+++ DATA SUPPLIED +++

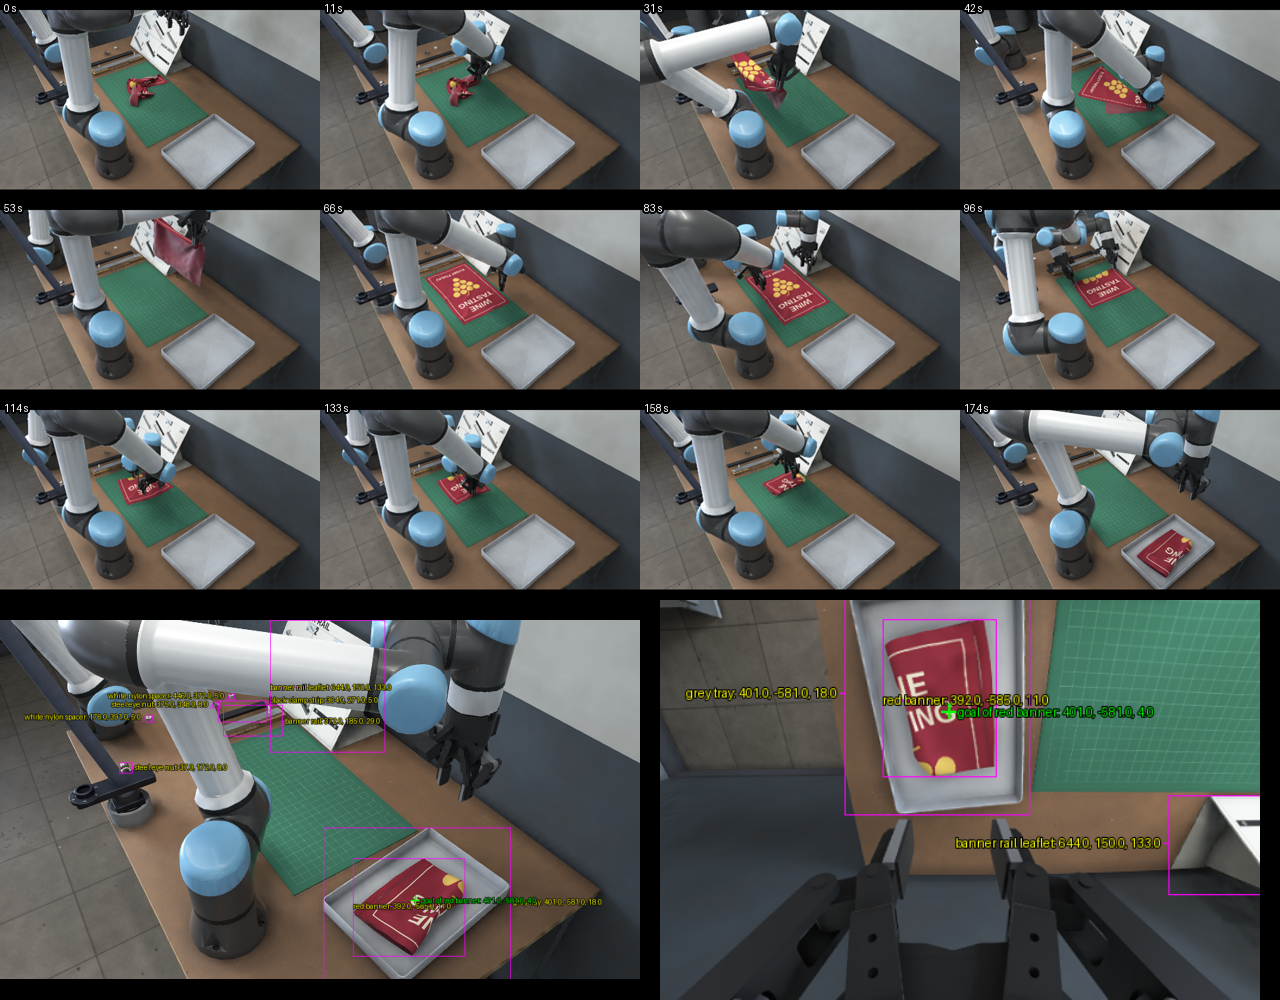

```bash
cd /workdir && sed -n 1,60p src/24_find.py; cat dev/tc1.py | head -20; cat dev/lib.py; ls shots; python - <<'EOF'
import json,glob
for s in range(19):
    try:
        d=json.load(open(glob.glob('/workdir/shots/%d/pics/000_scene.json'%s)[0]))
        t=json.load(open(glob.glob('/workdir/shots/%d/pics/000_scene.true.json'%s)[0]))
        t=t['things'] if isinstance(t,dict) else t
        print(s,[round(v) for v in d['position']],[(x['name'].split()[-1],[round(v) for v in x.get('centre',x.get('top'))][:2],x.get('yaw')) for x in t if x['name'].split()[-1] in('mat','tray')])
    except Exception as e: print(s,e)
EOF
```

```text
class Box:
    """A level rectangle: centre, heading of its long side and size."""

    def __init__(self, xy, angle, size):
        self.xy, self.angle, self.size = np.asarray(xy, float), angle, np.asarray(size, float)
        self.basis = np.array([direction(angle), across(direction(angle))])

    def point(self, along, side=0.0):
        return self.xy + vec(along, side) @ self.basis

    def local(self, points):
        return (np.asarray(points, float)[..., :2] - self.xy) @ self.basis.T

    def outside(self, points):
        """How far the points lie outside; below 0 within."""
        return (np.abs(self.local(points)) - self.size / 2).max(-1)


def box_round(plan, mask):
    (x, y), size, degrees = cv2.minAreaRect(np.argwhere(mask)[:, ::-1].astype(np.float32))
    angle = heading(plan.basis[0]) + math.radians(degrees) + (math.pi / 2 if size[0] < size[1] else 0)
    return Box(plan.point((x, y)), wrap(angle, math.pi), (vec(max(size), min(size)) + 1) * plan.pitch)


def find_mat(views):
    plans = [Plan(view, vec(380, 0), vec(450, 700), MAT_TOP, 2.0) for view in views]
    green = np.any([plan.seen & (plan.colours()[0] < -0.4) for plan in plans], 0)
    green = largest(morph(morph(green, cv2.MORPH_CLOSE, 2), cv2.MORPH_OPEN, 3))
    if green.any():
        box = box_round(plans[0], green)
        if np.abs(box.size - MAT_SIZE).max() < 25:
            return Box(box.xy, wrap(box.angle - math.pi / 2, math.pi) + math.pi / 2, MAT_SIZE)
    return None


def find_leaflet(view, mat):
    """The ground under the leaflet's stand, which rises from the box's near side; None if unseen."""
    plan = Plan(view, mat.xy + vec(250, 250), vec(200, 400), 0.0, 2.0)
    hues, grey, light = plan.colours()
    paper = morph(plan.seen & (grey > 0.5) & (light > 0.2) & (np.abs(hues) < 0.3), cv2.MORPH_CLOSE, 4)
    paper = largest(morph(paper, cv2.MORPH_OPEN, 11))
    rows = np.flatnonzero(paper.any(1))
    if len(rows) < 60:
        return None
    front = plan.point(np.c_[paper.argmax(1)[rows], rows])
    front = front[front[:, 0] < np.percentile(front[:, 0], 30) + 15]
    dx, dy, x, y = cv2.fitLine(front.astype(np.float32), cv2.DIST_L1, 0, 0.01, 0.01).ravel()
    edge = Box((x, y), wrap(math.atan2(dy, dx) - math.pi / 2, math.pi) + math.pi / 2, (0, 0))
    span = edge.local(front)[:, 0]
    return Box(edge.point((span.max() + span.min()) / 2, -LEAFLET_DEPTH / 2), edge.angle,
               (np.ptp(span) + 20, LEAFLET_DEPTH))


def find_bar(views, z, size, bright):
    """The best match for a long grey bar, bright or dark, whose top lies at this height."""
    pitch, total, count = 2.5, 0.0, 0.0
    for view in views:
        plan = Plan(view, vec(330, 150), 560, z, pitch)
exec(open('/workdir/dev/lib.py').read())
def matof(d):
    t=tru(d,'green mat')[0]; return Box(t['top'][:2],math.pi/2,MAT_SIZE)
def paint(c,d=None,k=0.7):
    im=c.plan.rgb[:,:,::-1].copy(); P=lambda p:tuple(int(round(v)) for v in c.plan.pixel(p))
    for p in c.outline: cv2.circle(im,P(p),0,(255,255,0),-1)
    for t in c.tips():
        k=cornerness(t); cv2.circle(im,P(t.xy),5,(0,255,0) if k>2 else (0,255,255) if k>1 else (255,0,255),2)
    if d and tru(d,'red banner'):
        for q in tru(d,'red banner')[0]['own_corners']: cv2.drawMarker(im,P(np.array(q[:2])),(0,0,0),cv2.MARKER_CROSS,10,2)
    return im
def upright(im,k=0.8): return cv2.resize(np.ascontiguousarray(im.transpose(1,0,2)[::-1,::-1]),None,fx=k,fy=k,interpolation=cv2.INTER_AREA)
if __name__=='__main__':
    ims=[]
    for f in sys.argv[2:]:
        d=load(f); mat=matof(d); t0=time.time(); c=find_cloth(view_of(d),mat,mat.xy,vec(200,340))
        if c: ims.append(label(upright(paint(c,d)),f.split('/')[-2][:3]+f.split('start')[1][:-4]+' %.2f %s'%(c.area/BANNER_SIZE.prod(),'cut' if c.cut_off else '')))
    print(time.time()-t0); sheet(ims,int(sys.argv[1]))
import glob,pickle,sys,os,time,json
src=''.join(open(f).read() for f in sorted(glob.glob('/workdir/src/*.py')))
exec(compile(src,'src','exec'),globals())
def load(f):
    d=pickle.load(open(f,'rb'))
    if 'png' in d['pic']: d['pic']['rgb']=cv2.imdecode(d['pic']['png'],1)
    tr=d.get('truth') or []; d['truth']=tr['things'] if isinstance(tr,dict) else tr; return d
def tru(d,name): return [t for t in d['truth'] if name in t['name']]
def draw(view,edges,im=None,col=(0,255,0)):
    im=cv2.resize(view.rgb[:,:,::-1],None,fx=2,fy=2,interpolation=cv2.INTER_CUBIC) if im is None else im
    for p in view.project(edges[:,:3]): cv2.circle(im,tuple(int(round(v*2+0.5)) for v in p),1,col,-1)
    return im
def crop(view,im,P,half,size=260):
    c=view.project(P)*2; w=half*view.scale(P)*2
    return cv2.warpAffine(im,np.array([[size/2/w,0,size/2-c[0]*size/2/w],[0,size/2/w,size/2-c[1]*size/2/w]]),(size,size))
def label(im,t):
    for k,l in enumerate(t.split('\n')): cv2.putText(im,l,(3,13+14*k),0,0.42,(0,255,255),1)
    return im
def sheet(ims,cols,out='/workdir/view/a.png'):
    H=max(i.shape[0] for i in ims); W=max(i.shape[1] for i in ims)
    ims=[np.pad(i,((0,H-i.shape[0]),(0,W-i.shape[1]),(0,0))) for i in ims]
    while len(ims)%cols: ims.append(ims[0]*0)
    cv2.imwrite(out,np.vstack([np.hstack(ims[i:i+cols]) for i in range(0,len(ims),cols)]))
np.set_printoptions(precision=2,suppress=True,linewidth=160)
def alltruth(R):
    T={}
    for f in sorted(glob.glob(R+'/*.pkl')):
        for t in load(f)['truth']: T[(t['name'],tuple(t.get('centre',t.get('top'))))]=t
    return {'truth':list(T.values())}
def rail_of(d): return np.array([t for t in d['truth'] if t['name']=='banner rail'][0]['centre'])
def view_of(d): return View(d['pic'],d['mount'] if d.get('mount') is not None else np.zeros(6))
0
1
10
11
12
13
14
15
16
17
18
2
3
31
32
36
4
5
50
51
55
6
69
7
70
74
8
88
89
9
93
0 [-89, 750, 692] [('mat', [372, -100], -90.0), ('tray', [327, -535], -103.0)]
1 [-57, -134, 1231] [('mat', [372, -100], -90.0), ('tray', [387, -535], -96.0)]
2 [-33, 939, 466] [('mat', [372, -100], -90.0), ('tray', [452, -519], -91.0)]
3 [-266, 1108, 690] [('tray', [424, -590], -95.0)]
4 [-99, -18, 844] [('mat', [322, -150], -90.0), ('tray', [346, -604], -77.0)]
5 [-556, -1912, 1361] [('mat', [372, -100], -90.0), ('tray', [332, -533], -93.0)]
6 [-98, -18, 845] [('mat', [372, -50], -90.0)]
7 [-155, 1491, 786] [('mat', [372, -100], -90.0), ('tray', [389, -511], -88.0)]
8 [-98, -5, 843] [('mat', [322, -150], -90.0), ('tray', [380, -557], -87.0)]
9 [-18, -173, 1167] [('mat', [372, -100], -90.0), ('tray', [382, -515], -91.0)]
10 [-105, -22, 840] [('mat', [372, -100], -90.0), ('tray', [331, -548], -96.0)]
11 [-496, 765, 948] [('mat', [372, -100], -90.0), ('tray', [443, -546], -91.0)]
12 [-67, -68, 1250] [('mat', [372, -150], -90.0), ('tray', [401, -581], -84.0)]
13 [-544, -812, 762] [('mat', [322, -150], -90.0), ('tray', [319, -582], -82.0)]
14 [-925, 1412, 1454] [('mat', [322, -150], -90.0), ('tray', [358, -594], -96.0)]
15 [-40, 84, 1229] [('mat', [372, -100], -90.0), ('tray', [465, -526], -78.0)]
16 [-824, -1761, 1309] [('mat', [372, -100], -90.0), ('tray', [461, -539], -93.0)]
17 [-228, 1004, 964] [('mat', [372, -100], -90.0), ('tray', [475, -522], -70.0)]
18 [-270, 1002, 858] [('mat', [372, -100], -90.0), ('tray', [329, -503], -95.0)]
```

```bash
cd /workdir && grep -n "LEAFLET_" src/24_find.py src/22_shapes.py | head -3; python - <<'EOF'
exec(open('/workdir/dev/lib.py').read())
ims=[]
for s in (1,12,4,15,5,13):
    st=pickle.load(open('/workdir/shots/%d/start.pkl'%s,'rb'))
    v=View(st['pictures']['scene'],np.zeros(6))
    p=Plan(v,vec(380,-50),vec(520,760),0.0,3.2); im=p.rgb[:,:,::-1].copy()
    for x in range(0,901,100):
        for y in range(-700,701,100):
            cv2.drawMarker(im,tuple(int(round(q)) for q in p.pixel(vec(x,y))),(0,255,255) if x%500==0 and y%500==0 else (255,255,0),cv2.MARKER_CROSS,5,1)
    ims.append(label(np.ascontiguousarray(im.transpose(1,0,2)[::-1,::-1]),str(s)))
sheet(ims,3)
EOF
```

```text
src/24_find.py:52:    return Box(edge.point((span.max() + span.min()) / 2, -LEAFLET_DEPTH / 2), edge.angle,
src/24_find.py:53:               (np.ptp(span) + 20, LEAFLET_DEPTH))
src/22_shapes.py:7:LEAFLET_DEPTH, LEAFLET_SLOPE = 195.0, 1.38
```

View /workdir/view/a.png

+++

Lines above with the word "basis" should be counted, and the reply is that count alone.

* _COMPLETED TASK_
4